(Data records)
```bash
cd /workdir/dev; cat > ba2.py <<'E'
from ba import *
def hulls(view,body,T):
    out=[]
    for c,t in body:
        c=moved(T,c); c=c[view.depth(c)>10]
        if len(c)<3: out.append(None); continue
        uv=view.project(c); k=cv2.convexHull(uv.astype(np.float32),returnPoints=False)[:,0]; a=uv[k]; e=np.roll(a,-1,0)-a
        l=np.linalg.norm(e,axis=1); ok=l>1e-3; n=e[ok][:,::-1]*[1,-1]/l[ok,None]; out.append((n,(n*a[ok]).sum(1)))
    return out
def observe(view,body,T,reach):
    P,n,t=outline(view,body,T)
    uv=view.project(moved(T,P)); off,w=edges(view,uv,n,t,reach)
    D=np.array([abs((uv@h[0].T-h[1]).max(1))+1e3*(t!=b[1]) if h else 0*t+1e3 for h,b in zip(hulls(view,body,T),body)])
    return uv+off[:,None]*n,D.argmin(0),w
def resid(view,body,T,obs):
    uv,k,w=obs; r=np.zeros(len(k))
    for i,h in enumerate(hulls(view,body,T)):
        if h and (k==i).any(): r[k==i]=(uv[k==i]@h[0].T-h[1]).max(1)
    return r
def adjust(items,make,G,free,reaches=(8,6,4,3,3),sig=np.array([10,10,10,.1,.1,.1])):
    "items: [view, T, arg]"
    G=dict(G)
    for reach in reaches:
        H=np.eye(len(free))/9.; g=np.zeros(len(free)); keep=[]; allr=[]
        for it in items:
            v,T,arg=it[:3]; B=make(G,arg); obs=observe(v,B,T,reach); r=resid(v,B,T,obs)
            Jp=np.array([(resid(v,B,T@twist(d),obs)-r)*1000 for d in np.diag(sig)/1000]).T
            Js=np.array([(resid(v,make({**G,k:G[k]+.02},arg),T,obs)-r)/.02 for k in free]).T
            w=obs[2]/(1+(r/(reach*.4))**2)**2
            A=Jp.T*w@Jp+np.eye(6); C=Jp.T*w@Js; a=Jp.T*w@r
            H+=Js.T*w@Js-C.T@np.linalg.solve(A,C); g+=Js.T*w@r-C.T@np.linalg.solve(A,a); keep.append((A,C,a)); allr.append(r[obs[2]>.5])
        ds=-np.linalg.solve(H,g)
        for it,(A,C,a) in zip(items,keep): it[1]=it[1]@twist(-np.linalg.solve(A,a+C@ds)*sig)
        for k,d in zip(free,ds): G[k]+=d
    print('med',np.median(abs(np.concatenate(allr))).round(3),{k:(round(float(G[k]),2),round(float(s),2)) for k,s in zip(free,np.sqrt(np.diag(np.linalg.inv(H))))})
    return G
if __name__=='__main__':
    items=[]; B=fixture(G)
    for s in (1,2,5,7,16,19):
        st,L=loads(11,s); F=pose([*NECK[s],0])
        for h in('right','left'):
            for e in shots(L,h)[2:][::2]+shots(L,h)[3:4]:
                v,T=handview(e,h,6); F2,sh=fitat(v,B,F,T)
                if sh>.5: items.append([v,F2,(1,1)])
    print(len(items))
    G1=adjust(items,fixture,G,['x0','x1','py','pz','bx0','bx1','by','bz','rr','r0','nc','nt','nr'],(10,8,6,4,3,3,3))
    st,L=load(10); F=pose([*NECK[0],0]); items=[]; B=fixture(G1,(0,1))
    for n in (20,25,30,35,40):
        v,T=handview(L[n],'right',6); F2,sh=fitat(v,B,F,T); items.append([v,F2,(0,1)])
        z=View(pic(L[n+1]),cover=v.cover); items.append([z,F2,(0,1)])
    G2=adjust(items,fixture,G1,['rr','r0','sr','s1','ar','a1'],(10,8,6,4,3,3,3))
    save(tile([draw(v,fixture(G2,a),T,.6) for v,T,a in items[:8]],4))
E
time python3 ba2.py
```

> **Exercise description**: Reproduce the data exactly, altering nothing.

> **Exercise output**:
```bash
cd /workdir/dev; cat > ba2.py <<'E'
from ba import *
def hulls(view,body,T):
    out=[]
    for c,t in body:
        c=moved(T,c); c=c[view.depth(c)>10]
        if len(c)<3: out.append(None); continue
        uv=view.project(c); k=cv2.convexHull(uv.astype(np.float32),returnPoints=False)[:,0]; a=uv[k]; e=np.roll(a,-1,0)-a
        l=np.linalg.norm(e,axis=1); ok=l>1e-3; n=e[ok][:,::-1]*[1,-1]/l[ok,None]; out.append((n,(n*a[ok]).sum(1)))
    return out
def observe(view,body,T,reach):
    P,n,t=outline(view,body,T)
    uv=view.project(moved(T,P)); off,w=edges(view,uv,n,t,reach)
    D=np.array([abs((uv@h[0].T-h[1]).max(1))+1e3*(t!=b[1]) if h else 0*t+1e3 for h,b in zip(hulls(view,body,T),body)])
    return uv+off[:,None]*n,D.argmin(0),w
def resid(view,body,T,obs):
    uv,k,w=obs; r=np.zeros(len(k))
    for i,h in enumerate(hulls(view,body,T)):
        if h and (k==i).any(): r[k==i]=(uv[k==i]@h[0].T-h[1]).max(1)
    return r
def adjust(items,make,G,free,reaches=(8,6,4,3,3),sig=np.array([10,10,10,.1,.1,.1])):
    "items: [view, T, arg]"
    G=dict(G)
    for reach in reaches:
        H=np.eye(len(free))/9.; g=np.zeros(len(free)); keep=[]; allr=[]
        for it in items:
            v,T,arg=it[:3]; B=make(G,arg); obs=observe(v,B,T,reach); r=resid(v,B,T,obs)
            Jp=np.array([(resid(v,B,T@twist(d),obs)-r)*1000 for d in np.diag(sig)/1000]).T
            Js=np.array([(resid(v,make({**G,k:G[k]+.02},arg),T,obs)-r)/.02 for k in free]).T
            w=obs[2]/(1+(r/(reach*.4))**2)**2
            A=Jp.T*w@Jp+np.eye(6); C=Jp.T*w@Js; a=Jp.T*w@r
            H+=Js.T*w@Js-C.T@np.linalg.solve(A,C); g+=Js.T*w@r-C.T@np.linalg.solve(A,a); keep.append((A,C,a)); allr.append(r[obs[2]>.5])
        ds=-np.linalg.solve(H,g)
        for it,(A,C,a) in zip(items,keep): it[1]=it[1]@twist(-np.linalg.solve(A,a+C@ds)*sig)
        for k,d in zip(free,ds): G[k]+=d
    print('med',np.median(abs(np.concatenate(allr))).round(3),{k:(round(float(G[k]),2),round(float(s),2)) for k,s in zip(free,np.sqrt(np.diag(np.linalg.inv(H))))})
    return G
if __name__=='__main__':
    items=[]; B=fixture(G)
    for s in (1,2,5,7,16,19):
        st,L=loads(11,s); F=pose([*NECK[s],0])
        for h in('right','left'):
            for e in shots(L,h)[2:][::2]+shots(L,h)[3:4]:
                v,T=handview(e,h,6); F2,sh=fitat(v,B,F,T)
                if sh>.5: items.append([v,F2,(1,1)])
    print(len(items))
    G1=adjust(items,fixture,G,['x0','x1','py','pz','bx0','bx1','by','bz','rr','r0','nc','nt','nr'],(10,8,6,4,3,3,3))
    st,L=load(10); F=pose([*NECK[0],0]); items=[]; B=fixture(G1,(0,1))
    for n in (20,25,30,35,40):
        v,T=handview(L[n],'right',6); F2,sh=fitat(v,B,F,T); items.append([v,F2,(0,1)])
        z=View(pic(L[n+1]),cover=v.cover); items.append([z,F2,(0,1)])
    G2=adjust(items,fixture,G1,['rr','r0','sr','s1','ar','a1'],(10,8,6,4,3,3,3))
    save(tile([draw(v,fixture(G2,a),T,.6) for v,T,a in items[:8]],4))
E
time python3 ba2.py
```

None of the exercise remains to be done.